Вся дорога до отеля заняла у меня полтора часа. Хуже всего дались мне последние полчаса езды по городу — я не привык к такому плотному транспортному потоку. Моя майка вся взмокла от пота, и я чувствовал, что начинает болеть голова. Бывая в городе, я предпочитал передвигаться на такси или же вовсе ходить пешком, если позволяли погода и расстояние. Поэтому, припарковавшись наконец у гостиницы, я ощутил истинное облегчение.
Отель «Мариеборг» представлял собой белое пятиэтажное здание с большими, выходящими на улицу окнами. Интерьер ресторана, который просматривался с улицы сквозь стекло, был выдержан в классическом стиле: стены обшиты темными деревянными панелями, деревянные столы и стулья, белые скатерти и темно-красный палас на полу. На стенах красовались зеркала и светильники в бронзовой оправе. Вход в гостиницу и стойка администратора размещались в правой части здания. Оттуда на лифте и по лестнице, устланной все тем же темно-красным паласом, что и пол в ресторане, можно было подняться в расположенные на верхних этажах номера.
Когда я, нагруженный чемоданом, блейзером и свисающим с плеча портфелем, вошел в вестибюль, за стойкой администратора стоял сам владелец отеля Фердинан Йенсен.
— Добро пожаловать, Фёнс! Рад снова видеть тебя у нас! — широко улыбнулся он.
Фердинан Йенсен был испанцем, вот уже более двадцати пяти лет женатым на датчанке. Смуглая кожа южанина, угольно-черные волосы и кустистые брови ясно свидетельствовали о том, что он не коренной житель страны, однако его датский был безукоризненным, и он всегда был в курсе практически всего, что происходит в столице. При росте метр семьдесят пять Фердинан неизменно сохранял превосходную физическую форму — очевидно, вследствие того, что не считал никакую из работ в гостинице ниже своего достоинства. Мне не раз приходилось видеть, как он сам таскает чемоданы гостей, меняет перегоревшие лампочки или же обслуживает посетителей ресторана со своей широкой улыбкой на лице.
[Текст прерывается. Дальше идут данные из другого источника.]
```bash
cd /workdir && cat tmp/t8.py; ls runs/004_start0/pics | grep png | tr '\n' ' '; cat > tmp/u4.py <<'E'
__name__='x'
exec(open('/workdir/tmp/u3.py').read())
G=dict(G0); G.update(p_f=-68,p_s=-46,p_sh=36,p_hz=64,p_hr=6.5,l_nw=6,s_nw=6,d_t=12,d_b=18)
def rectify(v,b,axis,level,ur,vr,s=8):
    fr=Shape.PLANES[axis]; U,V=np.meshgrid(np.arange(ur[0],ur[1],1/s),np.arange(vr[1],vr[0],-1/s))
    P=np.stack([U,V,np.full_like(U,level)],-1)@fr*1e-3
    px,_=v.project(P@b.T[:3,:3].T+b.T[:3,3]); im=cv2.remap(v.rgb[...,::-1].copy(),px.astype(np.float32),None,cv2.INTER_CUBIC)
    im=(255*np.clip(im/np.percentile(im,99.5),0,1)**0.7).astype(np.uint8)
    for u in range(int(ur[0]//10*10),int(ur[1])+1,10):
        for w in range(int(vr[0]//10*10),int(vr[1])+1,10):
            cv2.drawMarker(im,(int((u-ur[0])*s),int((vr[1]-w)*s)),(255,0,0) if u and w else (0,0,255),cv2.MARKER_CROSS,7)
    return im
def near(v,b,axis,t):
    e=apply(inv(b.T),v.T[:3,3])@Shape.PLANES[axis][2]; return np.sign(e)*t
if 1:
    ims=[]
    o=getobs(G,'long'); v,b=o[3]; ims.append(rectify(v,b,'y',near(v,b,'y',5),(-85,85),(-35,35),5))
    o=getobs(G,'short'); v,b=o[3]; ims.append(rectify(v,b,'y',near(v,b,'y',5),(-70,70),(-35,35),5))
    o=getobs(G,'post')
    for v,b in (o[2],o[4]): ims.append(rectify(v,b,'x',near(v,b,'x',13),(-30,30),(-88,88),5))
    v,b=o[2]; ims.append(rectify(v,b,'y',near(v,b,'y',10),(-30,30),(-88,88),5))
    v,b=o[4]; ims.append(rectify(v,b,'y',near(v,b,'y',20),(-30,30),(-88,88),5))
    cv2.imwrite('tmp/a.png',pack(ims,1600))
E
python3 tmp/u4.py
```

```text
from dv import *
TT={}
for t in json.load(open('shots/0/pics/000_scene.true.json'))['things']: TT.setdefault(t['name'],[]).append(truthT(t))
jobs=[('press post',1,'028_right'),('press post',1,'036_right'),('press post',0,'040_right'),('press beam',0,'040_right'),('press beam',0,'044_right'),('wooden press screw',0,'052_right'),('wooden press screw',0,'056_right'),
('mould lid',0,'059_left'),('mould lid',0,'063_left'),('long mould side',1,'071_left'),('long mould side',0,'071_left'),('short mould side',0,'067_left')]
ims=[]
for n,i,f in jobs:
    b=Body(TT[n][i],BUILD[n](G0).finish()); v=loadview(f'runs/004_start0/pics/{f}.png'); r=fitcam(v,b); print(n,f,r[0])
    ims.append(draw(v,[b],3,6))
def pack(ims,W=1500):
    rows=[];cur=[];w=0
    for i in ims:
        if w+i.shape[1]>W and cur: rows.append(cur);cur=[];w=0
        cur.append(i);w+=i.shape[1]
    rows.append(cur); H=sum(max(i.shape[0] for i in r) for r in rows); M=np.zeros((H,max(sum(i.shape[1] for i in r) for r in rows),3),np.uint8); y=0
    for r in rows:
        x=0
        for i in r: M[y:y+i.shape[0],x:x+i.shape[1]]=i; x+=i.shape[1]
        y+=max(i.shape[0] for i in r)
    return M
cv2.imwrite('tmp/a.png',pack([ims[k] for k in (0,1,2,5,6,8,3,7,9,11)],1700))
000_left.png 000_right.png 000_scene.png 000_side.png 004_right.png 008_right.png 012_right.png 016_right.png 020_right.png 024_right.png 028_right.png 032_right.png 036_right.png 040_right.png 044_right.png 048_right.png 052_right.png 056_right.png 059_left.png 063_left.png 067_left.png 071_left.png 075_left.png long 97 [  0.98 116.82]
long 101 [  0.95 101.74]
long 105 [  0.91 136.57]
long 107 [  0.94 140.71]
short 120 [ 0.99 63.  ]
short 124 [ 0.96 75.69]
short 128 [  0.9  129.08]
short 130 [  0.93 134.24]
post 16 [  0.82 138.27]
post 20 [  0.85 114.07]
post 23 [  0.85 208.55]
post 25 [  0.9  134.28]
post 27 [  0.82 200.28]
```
— Что, опять на книжную ярмарку приехал?
Поставив чемодан перед гостиничной стойкой, я тяжело вздохнул:
— Ну да, этого времени года я боюсь больше всего. Листы шуршат и падают, книги сыплются дождем.
Фердинан Йенсен усмехнулся:
— И при этом кое-какие из них — твои, не так ли?
Я выудил из переднего отделения портфеля заранее подписанный экземпляр романа «В красном поле» и положил его на стойку.
— А теперь одна из них — твоя, — сказал я, подталкивая книгу к нему.
Фердинан просиял.
— Весьма любезно с твоей стороны, Фёнс, большое спасибо, — сказал он, беря книгу в руки. — Я непременно начну читать уже сегодня вечером. — Внимательно изучив обложку, он осторожно положил томик на стол за стойкой.
Когда он вновь повернулся ко мне, на лице его появилось виноватое выражение.
— Мне очень жаль, что так вышло с твоим номером! — сказал он, эмоционально всплеснув руками. — Во всем я виноват. Веришь, я чуть не наложил на себя руки?!
— Да ладно тебе, все в порядке, — поспешил заверить я. — Небольшая смена декораций пойдет мне на пользу.
Фердинан сокрушенно покачал головой.